The construction of the Statue of Liberty was a joint project between France and the United States. France was supposed to build the copper statue of a woman raising a torch, and the United States was supposed to build its pedestal.
But for a while, it wasn’t clear if the statue would go up in New York City at all. When the Statue of Liberty arrived (in pieces) in New York Harbor on June of 1885, the pedestal was still under construction, and fundraisers were still collecting the money to finish it.
Congress and the Governor Wouldn’t Fund It
Discussions about France building a statue for the United States started about 20 years before the Statue of Liberty arrived in New York. The French historian Édouard de Laboulaye first proposed the idea around 1865, the year the Civil War ended and the United States began abolishing slavery.

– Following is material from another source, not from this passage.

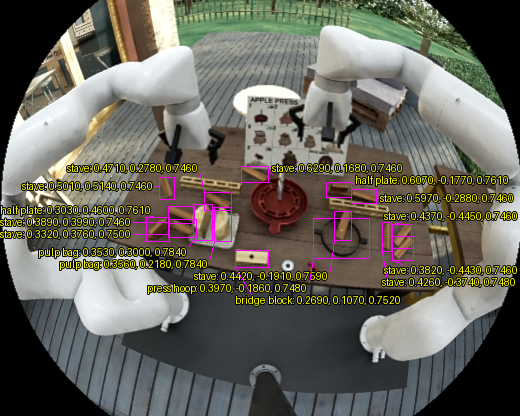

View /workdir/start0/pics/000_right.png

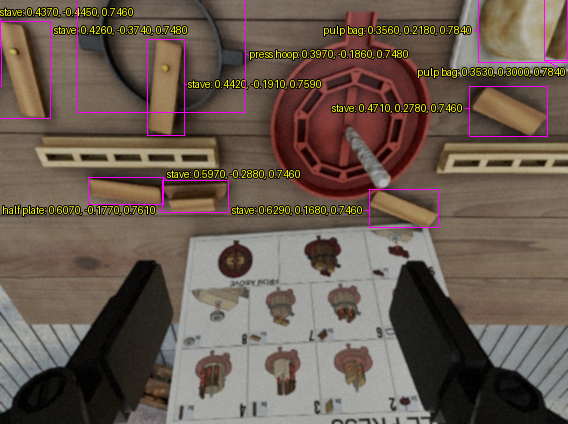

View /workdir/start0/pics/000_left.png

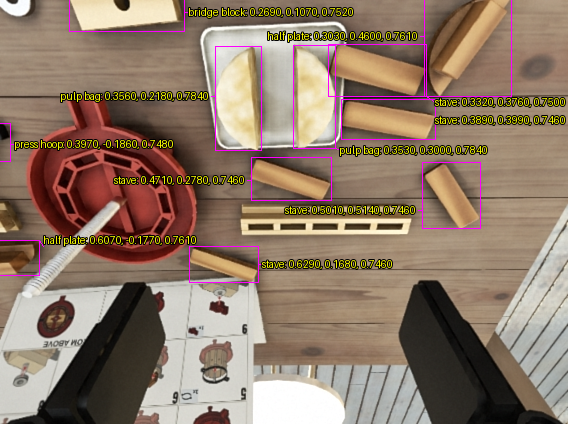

De Laboulaye, an abolitionist and advocate for democracy, believed that funding a statue celebrating the United States’ victory would strengthen support for democracy in France, which was then under the dictatorship of Napoléon Bonaparte’s nephew. The French sculptor Frédéric-Auguste Bartholdi agreed to design the statue, which was called Liberty Enlightening the World.
When Bartholdi campaigned for public support of the statue in the United States, he promoted the statue as a commemoration of the U.S. centennial on July 4, 1876, which marked a century since the adoption of the Declaration of Independence. The statue wasn’t anywhere near ready by the time of the centennial, but even when the statue arrived in New York City nearly a decade later, the American Committee of the Statue of Liberty still hadn’t raised the roughly $250,000 to $300,000 necessary to build the pedestal.
Most of the money the committee had raised so far had probably come in the form of donations from wealthy Americans. There wasn’t any federal funding for the pedestal, because the U.S. Congress couldn’t agree on a spending package, says Alan Kraut, a history professor at American University and chair of the history advisory committee for the Statue of Liberty-Ellis Island Foundation.
“There was a lot of disagreement and a lot of bickering over who should put up the money,” he says. Some “were all in favor of statues of [the Marquis de] Lafayette and George Washington,” and didn’t want the Statue of Liberty because they “thought the concept of liberty was a little bit too abstract.”
In addition, New York Governor Grover Cleveland, before becoming president in 1885, had said that New York City couldn’t use its city government funds to pay for the pedestal. Other cities like Boston and Philadelphia expressed interest in funding the pedestal—but this was understandably on the condition that the statue be moved to their city.
Pulitzer’s Newspaper Solicited Funds From the Public
Joseph Pulitzer, a Hungarian immigrant and wealthy newspaper publisher, was in favor of erecting the statue in New York City. On March 16, 1885, he asked readers of his newspaper the New York World to send in donations for the pedestal.
“We must raise the money!” he wrote in his New York paper. “The World is the people's paper, and now it appeals to the people to come forward and raise the money… Let us not wait for the millionaires to give us this money. It is not a gift from the millionaires of France to the millionaires of America, but a gift of the whole people of France to the whole people of America.”
Pulitzer printed the names of people who donated in the newspaper, and often included details that the donators had supposedly sent him about why they were donating or how they had come up with the money. (Despite his criticisms of millionaires for not donating enough money to the pedestal, it’s not clear if the wealthy newspaper owner donated any of his own money to the cause.)
The newspaper’s fundraising drive succeeded:succeeded: By August 1885, more than 120,000 people had donated upward of $100,000—enough money to complete the pedestal. On October 28, 1886, President (and former New York Governor) Grover Cleveland, dedicated the Statue of Liberty in New York Harbor.
Afterward, Pulitzer continued to promote his role in raising funds for the statue.
“The people of New York City realized the role that Pulitzer had played, and Pulitzer never hesitated to remind them of that,” Kraut says. “Because after all, he was a man with a newspaper to sell.”